Tutto ciò deve servire a riproporre la polemica (il problema) in termini diversi. Non bisogna stare a chiedersi se è sopportabile questo costo da parte delle imprese, ma occorre piuttosto interrogarsi se è giusto accollare questo costo solo ad una parte del collettivo sociale e perché proprio solo a quella parte (le imprese, appunto). E sembra opportuno chiederselo proprio avendo a riferimento la festa dell’Unità d’Italia. Da osservare, per inciso, che anche nel settore del lavoro pubblico le cose non stanno diversamente. Infatti, anche la chiusura degli uffici realizza un costo non preventivato per la pubblica amministrazione che si traduce in una sorta di arricchimento per i pubblici dipendenti e un onere per la collettività. Ciò che distingue il settore pubblico da quello privato, però, è il fatto che nel primo caso (pubblico) il costo ricade su "tutti" i cittadini (attraverso le tasse); nel secondo caso (privato) il costo viene pagato tutto e solo dalle imprese.

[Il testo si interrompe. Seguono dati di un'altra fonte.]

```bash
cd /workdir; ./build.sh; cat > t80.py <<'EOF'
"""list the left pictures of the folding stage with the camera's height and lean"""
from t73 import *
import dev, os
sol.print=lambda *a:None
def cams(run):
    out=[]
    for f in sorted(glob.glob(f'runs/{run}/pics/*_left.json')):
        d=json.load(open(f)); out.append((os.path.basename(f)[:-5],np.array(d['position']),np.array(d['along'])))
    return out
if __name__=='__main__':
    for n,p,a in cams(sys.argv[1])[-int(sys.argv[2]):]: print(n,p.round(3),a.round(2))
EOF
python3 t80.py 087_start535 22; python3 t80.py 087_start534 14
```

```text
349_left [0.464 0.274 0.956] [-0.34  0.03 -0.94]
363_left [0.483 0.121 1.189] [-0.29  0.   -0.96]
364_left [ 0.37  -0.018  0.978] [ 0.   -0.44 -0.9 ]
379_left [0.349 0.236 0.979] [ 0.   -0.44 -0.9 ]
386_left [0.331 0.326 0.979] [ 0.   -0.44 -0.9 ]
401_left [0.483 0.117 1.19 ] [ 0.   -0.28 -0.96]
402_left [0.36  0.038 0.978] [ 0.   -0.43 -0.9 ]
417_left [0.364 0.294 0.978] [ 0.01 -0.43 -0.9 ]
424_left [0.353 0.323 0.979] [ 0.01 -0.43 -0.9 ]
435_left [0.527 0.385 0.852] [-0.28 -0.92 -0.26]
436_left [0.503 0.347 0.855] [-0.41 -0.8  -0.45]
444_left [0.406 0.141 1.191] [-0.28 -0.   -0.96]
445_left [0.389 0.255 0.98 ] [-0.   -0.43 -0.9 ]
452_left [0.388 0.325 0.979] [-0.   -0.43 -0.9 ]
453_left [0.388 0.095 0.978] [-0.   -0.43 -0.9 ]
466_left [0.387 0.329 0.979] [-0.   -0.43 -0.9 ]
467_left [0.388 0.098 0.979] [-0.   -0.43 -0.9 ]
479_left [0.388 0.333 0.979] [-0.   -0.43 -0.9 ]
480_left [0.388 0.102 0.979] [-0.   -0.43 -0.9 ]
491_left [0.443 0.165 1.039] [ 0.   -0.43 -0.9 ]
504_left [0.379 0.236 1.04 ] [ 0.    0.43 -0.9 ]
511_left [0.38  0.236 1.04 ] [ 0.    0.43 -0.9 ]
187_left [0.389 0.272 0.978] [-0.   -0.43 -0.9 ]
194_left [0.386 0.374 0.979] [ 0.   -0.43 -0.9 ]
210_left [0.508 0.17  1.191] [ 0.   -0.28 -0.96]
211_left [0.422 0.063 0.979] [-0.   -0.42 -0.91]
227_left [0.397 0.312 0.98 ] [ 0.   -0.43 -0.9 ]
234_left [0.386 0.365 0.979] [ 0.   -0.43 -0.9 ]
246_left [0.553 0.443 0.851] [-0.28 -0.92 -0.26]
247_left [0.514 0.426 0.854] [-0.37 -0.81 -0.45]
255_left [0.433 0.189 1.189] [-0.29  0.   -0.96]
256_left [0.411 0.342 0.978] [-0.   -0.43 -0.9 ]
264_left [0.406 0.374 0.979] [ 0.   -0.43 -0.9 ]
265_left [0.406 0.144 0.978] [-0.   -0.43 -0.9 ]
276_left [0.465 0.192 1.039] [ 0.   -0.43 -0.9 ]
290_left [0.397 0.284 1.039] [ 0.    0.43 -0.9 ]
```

Quale soluzione, a questo punto, è auspicabile? Difficile a dirsi. Quella di lavorare esporrebbe alla critica (sulle imprese) di non aver risposto adeguatamente alla spinta etica della commemorazione dell’Unità d’Italia. Quella di festeggiare si tradurrebbe in un’ingiusta penalizzazione del mondo delle imprese. Ci sarebbe una terza via, una soluzione cioè che risponderebbe alla spinta etica e che, altresì, penalizzerebbe meno o non soltanto le imprese: festeggiare a costo zero! Festeggiare, cioè, senza retribuire i lavoratori. In tal modo, non solo verrebbe commemorata, ma sarebbe pure realizzata una vera "unità di Italia(ni)".